Monday, February 11, 2013

The GC's guide to Corporate crises


 The GC's guide to corporate crises
www.insidecounsel.com/2013/01/28/the-gcs-guide-to-corporate-crises?eNL=51192189150ba0853a00011a?utm_source=ic&utm_medium=email&utm_campaign… 1/6
InsideCounsel

The GC's guide to corporate crises

Tips to help you prepare for and manage unforeseen problems and
emergencies

The Penn State sex-abuse scandal. Wal-Mart exposed for possible Foreign Corrupt Practices Act (FCPA)
violations. The Cinemark movie theater shooting in Colorado. Sandy Hook Elementary School.
Last year, companies and organizations faced an array of crises that forced them to confront some of their
worst nightmares.
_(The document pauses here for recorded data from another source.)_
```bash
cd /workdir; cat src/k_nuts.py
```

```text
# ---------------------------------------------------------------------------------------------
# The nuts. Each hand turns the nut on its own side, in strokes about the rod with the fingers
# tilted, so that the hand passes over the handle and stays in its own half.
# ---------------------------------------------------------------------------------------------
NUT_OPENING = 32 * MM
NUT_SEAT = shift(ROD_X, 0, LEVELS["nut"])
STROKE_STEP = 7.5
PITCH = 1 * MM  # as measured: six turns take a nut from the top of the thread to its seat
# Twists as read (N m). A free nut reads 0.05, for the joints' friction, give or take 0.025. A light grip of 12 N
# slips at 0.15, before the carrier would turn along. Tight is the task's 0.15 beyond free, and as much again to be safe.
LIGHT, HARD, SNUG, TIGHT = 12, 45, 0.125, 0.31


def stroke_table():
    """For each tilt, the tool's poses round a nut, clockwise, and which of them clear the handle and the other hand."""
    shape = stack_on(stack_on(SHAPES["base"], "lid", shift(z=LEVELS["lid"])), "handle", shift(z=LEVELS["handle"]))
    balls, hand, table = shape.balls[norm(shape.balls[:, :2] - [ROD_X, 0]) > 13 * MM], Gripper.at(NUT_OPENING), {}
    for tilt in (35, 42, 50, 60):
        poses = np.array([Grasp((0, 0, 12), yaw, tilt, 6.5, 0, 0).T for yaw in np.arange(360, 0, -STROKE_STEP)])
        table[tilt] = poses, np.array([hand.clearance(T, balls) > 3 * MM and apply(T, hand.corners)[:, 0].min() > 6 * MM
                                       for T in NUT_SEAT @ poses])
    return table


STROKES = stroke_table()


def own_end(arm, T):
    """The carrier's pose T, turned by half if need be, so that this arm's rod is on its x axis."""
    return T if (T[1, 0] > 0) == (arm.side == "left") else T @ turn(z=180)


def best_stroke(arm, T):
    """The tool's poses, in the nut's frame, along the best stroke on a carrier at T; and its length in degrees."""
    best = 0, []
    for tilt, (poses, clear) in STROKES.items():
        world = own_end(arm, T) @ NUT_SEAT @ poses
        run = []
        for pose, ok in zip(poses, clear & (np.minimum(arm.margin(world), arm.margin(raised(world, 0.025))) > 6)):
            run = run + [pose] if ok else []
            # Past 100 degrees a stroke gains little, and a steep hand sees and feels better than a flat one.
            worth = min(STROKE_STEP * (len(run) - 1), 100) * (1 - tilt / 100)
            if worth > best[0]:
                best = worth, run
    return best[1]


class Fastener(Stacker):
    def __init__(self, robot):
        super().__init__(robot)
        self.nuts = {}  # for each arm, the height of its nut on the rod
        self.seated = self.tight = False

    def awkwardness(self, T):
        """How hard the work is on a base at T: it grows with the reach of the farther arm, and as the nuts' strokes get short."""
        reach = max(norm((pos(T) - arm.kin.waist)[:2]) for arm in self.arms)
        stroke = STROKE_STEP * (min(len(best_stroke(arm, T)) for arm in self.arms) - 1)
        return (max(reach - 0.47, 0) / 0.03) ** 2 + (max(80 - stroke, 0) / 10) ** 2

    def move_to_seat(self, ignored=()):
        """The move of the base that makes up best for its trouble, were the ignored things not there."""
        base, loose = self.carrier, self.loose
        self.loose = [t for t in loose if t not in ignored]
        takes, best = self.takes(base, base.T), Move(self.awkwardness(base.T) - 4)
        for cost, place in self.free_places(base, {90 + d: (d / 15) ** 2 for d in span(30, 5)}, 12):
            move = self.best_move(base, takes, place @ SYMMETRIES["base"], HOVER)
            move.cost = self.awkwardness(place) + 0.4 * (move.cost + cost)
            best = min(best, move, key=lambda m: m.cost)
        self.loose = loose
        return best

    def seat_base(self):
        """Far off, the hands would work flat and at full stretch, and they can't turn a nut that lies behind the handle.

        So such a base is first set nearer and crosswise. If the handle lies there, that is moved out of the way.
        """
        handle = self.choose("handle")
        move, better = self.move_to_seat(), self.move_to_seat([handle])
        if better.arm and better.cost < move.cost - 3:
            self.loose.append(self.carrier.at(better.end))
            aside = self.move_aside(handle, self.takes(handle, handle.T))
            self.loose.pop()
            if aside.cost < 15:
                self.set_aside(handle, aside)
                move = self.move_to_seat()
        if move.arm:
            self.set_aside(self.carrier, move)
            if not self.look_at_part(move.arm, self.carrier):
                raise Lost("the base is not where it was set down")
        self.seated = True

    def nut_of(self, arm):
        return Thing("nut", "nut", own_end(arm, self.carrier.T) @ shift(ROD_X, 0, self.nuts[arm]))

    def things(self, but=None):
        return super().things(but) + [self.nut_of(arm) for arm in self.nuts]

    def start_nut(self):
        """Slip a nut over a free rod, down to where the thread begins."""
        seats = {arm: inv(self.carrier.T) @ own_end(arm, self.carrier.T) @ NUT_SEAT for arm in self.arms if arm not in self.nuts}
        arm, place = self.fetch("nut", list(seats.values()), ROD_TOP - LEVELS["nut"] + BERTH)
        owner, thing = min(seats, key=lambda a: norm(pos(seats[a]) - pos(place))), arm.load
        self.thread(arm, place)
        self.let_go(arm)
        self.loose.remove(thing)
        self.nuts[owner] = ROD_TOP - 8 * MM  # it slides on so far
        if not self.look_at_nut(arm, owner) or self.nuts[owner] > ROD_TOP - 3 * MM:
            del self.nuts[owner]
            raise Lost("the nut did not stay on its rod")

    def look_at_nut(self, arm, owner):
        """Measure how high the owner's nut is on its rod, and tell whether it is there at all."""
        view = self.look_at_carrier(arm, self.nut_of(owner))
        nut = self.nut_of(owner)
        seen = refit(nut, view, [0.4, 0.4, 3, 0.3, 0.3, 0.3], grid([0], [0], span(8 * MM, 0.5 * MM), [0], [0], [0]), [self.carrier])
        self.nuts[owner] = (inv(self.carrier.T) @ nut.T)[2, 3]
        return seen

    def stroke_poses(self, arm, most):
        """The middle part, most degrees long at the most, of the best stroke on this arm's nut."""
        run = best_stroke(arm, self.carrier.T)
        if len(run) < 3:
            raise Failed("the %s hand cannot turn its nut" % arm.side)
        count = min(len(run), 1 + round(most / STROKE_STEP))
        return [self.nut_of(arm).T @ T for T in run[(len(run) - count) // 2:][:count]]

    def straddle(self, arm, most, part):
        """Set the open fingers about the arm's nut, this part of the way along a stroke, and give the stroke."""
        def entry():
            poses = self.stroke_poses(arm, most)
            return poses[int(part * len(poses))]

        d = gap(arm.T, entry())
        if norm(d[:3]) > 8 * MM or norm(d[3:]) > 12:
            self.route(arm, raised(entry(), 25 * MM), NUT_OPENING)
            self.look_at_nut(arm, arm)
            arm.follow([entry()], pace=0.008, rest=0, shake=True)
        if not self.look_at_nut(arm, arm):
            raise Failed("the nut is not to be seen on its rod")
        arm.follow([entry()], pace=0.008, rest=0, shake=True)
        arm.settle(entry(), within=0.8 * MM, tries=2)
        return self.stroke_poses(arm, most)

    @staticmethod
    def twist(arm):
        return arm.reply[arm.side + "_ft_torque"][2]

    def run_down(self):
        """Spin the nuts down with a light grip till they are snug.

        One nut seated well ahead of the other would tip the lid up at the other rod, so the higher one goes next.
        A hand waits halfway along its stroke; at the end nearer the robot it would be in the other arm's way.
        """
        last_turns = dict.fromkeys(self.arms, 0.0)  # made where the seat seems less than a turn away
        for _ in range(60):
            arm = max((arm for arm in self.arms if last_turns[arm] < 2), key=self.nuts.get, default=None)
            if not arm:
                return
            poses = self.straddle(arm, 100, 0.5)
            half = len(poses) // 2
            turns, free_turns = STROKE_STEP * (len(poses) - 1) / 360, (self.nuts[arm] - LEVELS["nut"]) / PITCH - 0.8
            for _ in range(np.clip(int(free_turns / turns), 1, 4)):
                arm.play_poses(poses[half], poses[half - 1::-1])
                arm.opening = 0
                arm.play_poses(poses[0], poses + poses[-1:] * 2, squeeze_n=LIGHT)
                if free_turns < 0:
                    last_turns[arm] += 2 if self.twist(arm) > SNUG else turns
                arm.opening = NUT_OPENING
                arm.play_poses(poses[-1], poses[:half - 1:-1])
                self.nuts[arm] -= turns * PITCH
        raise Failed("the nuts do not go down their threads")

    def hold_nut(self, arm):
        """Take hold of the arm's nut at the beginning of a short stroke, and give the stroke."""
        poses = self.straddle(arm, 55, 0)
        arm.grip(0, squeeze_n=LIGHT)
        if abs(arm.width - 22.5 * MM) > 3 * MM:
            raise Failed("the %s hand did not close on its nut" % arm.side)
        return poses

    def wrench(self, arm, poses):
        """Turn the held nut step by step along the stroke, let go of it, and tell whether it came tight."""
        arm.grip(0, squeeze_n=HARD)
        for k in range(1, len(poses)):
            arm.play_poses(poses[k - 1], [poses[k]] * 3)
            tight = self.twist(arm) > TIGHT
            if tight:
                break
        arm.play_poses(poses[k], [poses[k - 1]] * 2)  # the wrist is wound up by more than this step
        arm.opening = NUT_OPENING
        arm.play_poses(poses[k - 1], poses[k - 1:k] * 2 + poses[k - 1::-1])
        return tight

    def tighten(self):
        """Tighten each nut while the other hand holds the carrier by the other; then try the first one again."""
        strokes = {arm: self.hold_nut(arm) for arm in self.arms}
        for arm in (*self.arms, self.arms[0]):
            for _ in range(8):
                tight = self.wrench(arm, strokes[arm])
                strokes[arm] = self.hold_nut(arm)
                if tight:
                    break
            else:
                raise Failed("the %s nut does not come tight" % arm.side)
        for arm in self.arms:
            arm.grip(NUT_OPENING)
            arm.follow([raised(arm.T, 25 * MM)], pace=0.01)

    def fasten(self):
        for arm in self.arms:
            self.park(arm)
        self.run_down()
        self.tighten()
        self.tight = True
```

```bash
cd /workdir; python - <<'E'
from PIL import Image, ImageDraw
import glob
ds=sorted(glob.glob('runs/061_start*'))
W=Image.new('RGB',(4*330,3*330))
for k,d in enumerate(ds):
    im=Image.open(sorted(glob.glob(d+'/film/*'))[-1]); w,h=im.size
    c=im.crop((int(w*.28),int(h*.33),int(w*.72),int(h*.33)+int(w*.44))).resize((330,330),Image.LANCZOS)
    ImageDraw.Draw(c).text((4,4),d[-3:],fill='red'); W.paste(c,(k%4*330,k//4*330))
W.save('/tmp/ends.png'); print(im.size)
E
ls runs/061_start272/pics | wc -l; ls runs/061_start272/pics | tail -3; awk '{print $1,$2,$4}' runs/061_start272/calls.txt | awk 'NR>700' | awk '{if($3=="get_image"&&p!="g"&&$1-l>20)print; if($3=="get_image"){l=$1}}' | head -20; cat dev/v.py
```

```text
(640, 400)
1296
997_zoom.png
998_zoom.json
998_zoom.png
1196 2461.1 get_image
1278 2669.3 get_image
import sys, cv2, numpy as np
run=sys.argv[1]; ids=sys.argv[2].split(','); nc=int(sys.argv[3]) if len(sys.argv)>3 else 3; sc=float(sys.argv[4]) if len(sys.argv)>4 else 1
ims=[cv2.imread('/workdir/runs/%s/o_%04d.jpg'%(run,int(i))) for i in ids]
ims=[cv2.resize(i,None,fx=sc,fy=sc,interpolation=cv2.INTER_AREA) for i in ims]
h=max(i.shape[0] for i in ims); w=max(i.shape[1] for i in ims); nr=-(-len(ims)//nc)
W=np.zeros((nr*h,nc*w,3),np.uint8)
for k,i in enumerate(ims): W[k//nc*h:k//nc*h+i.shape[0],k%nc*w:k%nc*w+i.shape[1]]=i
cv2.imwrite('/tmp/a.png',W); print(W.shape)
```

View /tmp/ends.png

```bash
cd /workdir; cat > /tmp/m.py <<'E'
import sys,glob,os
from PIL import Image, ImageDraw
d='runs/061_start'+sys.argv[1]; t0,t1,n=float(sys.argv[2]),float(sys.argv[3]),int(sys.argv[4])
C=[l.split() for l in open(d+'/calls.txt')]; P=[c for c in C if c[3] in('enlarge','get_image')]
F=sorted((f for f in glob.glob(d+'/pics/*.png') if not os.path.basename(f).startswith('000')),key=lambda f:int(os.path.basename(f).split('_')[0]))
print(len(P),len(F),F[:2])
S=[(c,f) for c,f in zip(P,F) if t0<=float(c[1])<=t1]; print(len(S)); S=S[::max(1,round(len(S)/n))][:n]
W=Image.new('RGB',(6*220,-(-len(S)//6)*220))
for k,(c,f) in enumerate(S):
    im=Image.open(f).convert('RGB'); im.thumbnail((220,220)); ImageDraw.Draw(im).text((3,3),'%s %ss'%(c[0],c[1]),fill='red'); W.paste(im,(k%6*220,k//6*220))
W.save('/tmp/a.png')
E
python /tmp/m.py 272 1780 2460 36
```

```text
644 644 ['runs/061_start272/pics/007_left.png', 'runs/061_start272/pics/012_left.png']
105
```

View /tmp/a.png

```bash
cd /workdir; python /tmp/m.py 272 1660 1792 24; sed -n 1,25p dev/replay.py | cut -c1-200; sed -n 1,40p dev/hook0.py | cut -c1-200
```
And general counsel likely were at the front lines. “Often, when there is a crisis, it’s either because of a legal matter—an investigation, some type of bet-the- company litigation—or it’s something that
likely will result in a lawsuit,” says John Wilson, a partner at Foley & Lardner. “Therefore, the general counsel needs to be a key player in forming and carrying out a company’s crisis-management plan.”

Some lawyers who’ve been involved in corporate crises compare the experience to trying to tame a wild beast. “The situation is what one fellow described to me as riding a tiger,” says Tom Campbell, a partner at Pillsbury Winthrop Shaw Pittman and leader of the firm’s crisis-management team. “Over the months, he
became so exhausted and overwhelmed that he felt like he couldn’t hold on. But he knew that if he let go, he’d be consumed alive.” Unfortunately, when it comes to crisis management, experience is the best
teacher, according to Patricia Poole, a partner at Baker Hostetler and head of the firm’s emergency-response and crisis-management team. “Once a company goes through a crisis, no matter how small, it generally knows what its strengths and limitations are,” she says.

Because all crises are fact-specific and unique, it’s impossible to plan out highly detailed response and management strategies. But there are common threads that companies can anticipate, which will help them prepare for forthcoming bumps and prevent problems from evolving into explosions.

GCs guide their companies when they find themselves in dire situations.

Imagining the Worst

Shortly after Sandra Leung became the corporate secretary at Bristol-Myers Squibb in 1999, the biopharmaceutical company experienced a series of regulatory crises that she worked hard to navigate. Leung, who now is the company’s general counsel and corporate secretary, says she’s immensely
proud of helping Bristol-Myers Squibb work through those crises and contributing to a commendable turnaround that has helped the company thrive over the past decade. Part of what helped her to succeed was keeping a level head and following the company’s crisis-management plan. “It’s important to have a crisis plan because if you don’t navigate through the crisis well, you could have disastrous results within the company—not only from a shareholder and stock price perspective, but also from a public opinion
perspective,” she says. “The company’s reputation could be damaged if a crisis is not handled appropriately. Companies must be proactive in crisis management and actually have a plan in place.”

To formulate effective crisis-management plans, GCs should complete broad risk assessments to ascertain their companies’ weaknesses as well as the possible natural disasters they could face. GCs and their boards should conceptualize all encompassing crisis-response plans for their companies, as well as individual
plans for each of the company’s business units.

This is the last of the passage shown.